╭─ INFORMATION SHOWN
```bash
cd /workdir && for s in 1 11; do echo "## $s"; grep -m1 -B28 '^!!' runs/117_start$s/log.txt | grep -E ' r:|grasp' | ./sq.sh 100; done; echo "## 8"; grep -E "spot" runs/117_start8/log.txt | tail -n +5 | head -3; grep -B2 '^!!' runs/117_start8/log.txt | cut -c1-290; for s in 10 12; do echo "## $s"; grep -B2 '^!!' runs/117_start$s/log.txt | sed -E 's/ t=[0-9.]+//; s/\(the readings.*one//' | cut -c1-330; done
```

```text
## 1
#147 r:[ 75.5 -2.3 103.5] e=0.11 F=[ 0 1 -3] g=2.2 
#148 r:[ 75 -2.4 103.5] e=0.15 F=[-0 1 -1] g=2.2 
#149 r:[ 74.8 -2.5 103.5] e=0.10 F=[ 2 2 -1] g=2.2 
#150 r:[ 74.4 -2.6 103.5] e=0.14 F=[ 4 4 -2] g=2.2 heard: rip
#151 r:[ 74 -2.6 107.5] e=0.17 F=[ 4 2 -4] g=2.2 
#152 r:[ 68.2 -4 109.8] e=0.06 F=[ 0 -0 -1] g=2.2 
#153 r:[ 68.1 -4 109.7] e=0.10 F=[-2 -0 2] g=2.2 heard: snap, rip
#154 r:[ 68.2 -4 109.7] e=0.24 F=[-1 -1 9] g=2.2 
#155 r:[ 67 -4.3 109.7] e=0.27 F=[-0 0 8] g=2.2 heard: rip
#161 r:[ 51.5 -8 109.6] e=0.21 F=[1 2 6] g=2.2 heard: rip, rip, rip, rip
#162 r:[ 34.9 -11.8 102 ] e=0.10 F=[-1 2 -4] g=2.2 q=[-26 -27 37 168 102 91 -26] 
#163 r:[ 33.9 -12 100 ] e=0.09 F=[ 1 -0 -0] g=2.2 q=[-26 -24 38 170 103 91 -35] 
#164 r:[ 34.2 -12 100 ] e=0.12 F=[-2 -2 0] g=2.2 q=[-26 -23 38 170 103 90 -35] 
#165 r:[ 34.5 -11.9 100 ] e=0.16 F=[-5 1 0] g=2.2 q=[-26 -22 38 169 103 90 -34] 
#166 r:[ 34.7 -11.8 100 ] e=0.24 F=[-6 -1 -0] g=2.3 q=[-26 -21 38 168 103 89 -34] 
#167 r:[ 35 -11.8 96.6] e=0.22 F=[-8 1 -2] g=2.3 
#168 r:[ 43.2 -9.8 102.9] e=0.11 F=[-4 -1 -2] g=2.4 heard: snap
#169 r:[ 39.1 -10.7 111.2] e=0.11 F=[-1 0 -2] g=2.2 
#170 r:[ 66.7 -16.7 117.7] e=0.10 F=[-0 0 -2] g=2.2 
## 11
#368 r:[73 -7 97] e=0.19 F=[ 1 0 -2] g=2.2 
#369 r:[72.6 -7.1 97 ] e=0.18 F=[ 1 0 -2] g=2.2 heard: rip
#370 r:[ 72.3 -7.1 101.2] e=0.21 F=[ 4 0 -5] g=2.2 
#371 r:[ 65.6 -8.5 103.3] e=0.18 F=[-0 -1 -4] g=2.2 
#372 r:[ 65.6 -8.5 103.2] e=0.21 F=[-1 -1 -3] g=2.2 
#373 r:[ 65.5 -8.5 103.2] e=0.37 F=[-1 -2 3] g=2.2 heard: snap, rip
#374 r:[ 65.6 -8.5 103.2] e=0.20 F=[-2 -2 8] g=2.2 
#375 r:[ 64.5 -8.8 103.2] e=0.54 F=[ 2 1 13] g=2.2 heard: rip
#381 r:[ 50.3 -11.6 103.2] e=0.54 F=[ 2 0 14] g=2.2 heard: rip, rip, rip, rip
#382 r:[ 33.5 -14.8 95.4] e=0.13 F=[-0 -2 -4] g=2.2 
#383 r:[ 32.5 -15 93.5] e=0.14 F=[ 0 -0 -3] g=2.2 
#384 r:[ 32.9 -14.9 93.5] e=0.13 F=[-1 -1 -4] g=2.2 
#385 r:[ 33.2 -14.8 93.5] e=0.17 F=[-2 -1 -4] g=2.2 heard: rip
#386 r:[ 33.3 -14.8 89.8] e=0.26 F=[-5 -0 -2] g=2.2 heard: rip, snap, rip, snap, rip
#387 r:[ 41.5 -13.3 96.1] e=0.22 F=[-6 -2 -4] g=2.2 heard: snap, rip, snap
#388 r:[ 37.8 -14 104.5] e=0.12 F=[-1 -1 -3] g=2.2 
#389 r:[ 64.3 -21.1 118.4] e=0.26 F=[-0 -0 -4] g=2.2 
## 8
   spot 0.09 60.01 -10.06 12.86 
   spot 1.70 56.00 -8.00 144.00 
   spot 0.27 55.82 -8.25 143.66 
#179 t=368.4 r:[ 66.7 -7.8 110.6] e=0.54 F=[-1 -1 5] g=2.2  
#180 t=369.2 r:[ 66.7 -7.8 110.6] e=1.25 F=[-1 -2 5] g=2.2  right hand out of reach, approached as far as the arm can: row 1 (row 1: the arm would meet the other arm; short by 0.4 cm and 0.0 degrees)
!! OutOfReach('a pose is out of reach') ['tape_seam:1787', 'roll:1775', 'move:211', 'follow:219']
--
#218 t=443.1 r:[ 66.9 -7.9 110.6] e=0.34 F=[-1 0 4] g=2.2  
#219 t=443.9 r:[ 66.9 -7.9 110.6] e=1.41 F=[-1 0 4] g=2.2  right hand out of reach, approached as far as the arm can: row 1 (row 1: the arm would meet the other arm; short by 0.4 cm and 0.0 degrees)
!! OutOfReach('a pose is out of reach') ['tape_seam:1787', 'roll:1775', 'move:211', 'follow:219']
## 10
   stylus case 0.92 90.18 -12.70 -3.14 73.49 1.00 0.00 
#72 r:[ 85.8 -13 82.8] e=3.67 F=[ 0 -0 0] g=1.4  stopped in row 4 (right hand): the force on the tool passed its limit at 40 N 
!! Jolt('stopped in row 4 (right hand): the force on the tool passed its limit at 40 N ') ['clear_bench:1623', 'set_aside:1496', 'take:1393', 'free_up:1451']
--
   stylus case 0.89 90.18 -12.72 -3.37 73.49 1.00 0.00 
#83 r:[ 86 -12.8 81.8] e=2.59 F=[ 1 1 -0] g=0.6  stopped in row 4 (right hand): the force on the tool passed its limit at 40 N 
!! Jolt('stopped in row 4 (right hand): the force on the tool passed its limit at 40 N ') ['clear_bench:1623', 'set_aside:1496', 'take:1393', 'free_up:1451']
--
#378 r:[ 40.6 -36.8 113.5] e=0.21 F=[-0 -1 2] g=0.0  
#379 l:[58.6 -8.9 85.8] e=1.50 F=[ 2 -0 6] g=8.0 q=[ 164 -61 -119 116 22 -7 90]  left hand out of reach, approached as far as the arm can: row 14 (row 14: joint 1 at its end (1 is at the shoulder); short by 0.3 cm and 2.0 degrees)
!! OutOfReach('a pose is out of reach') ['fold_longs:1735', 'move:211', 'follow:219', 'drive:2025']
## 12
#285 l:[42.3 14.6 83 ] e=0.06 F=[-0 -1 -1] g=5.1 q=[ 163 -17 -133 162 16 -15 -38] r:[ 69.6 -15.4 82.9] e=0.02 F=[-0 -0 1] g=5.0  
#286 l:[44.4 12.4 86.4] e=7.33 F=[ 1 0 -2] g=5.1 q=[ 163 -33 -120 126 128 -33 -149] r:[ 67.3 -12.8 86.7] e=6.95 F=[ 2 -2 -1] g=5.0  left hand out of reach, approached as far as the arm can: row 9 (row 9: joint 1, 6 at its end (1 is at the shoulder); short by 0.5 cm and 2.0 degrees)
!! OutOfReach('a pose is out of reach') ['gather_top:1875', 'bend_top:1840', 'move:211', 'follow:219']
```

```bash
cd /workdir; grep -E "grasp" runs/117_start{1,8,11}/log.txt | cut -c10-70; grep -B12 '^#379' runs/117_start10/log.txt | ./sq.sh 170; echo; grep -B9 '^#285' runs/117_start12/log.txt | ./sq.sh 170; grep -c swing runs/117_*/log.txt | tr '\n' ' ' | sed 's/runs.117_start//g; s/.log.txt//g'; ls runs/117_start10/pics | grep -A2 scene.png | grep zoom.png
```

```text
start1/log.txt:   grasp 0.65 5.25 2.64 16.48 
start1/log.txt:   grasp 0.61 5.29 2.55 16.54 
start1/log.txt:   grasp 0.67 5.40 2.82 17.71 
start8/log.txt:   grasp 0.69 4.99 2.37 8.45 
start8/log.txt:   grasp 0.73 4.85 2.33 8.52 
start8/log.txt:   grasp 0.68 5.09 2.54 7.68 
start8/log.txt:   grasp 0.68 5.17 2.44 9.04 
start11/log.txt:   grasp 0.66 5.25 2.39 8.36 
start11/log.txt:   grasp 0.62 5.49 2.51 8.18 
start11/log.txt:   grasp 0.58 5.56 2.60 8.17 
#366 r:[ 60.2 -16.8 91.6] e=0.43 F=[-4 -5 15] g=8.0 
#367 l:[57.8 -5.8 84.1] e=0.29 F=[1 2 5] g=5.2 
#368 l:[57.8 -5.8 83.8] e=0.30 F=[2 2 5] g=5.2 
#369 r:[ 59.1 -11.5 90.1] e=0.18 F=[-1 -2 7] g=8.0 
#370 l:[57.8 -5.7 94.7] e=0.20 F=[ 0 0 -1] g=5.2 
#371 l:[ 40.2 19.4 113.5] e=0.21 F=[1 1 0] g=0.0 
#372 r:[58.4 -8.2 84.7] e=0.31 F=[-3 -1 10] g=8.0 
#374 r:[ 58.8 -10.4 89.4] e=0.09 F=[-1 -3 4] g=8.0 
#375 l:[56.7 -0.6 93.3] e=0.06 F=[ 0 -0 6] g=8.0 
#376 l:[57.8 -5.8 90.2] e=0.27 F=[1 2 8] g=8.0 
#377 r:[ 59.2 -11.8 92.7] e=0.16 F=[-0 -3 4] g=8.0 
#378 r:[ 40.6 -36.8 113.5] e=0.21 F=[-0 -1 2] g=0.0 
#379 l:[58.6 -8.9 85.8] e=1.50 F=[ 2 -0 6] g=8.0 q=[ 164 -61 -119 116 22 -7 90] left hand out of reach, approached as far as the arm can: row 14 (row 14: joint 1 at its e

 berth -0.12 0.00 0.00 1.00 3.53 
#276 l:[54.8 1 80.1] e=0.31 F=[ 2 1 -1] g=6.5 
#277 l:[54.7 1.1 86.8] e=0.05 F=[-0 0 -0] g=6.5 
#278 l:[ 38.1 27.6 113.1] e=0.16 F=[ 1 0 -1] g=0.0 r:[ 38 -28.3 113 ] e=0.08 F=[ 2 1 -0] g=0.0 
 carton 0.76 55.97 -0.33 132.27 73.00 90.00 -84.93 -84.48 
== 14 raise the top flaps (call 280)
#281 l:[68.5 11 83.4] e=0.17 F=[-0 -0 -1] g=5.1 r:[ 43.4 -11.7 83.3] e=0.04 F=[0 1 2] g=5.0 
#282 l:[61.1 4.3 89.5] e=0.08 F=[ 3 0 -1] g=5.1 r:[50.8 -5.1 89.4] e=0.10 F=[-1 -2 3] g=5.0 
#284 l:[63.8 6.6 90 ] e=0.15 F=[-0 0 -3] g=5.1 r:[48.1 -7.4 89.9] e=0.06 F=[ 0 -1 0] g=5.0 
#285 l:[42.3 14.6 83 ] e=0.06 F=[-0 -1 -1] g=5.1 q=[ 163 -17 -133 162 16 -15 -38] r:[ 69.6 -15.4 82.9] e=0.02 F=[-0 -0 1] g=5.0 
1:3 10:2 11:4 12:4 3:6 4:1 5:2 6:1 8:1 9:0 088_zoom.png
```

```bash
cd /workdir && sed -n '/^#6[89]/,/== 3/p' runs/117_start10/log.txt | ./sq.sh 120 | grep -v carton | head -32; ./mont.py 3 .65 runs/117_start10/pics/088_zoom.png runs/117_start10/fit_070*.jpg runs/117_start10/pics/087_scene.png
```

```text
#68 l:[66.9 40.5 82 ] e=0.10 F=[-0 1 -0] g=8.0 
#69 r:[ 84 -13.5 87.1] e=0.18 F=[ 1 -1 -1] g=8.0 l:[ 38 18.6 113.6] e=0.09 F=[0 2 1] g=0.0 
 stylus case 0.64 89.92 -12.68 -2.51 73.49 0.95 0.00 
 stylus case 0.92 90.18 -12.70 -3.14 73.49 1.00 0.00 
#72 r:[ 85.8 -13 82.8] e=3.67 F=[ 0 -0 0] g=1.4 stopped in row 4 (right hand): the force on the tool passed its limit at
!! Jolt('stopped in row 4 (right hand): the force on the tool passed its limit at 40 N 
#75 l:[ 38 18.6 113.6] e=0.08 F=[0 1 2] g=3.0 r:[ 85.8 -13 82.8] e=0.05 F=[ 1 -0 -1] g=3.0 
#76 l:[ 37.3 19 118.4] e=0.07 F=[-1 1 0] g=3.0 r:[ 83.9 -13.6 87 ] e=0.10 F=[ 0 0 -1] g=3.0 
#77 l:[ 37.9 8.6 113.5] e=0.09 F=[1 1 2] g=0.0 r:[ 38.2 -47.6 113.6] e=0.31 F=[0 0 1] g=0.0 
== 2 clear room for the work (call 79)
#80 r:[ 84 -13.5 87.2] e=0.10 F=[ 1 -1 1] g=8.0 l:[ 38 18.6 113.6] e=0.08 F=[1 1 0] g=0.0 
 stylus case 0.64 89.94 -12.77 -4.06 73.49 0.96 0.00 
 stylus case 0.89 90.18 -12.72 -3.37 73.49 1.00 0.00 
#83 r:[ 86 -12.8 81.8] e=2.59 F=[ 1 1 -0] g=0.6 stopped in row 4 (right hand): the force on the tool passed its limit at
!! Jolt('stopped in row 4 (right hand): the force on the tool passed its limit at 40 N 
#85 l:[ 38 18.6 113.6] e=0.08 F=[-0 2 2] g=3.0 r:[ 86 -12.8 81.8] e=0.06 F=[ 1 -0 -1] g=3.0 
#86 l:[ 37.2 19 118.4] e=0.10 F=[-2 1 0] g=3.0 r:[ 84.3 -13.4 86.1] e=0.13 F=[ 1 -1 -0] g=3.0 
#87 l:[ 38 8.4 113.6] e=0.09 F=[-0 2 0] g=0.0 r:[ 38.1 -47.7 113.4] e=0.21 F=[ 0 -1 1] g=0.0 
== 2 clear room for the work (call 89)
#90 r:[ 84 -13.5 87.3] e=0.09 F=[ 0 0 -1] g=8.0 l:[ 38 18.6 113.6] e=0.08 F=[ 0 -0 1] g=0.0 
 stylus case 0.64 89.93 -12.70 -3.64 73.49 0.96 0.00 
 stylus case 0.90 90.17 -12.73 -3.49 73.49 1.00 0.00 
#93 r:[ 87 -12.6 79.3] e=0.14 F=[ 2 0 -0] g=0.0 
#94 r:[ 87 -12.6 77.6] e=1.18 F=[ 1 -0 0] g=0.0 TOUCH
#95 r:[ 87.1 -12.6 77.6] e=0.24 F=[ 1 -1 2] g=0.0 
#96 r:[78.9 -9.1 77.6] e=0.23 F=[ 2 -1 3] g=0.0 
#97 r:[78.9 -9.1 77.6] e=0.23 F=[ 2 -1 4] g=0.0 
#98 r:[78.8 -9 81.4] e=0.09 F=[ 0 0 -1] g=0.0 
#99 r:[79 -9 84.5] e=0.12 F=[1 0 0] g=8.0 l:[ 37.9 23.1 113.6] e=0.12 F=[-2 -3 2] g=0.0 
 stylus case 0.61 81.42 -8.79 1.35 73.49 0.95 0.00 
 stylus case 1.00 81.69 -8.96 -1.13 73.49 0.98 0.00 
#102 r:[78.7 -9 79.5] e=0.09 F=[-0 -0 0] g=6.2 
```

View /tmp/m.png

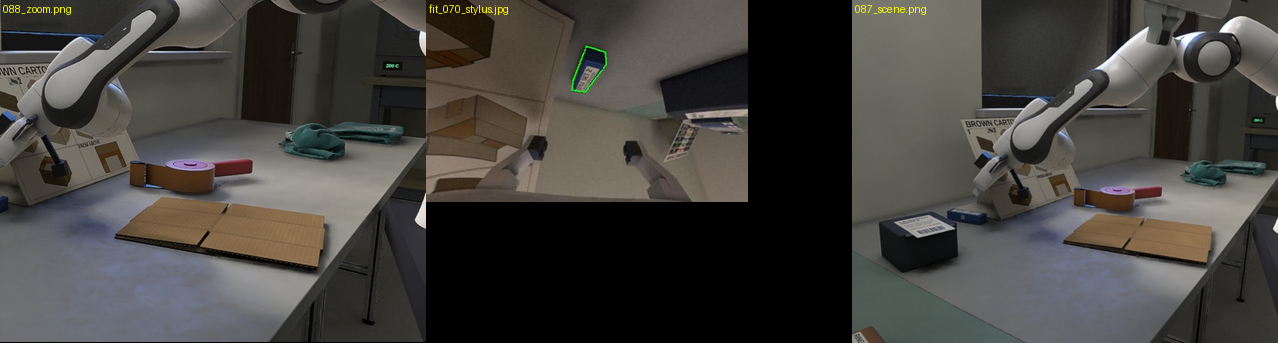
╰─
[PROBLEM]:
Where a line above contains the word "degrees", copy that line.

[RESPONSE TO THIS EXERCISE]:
#180 t=369.2 r:[ 66.7 -7.8 110.6] e=1.25 F=[-1 -2 5] g=2.2  right hand out of reach, approached as far as the arm can: row 1 (row 1: the arm would meet the other arm; short by 0.4 cm and 0.0 degrees)
#219 t=443.9 r:[ 66.9 -7.9 110.6] e=1.41 F=[-1 0 4] g=2.2  right hand out of reach, approached as far as the arm can: row 1 (row 1: the arm would meet the other arm; short by 0.4 cm and 0.0 degrees)
#379 l:[58.6 -8.9 85.8] e=1.50 F=[ 2 -0 6] g=8.0 q=[ 164 -61 -119 116 22 -7 90]  left hand out of reach, approached as far as the arm can: row 14 (row 14: joint 1 at its end (1 is at the shoulder); short by 0.3 cm and 2.0 degrees)
#286 l:[44.4 12.4 86.4] e=7.33 F=[ 1 0 -2] g=5.1 q=[ 163 -33 -120 126 128 -33 -149] r:[ 67.3 -12.8 86.7] e=6.95 F=[ 2 -2 -1] g=5.0  left hand out of reach, approached as far as the arm can: row 9 (row 9: joint 1, 6 at its end (1 is at the shoulder); short by 0.5 cm and 2.0 degrees)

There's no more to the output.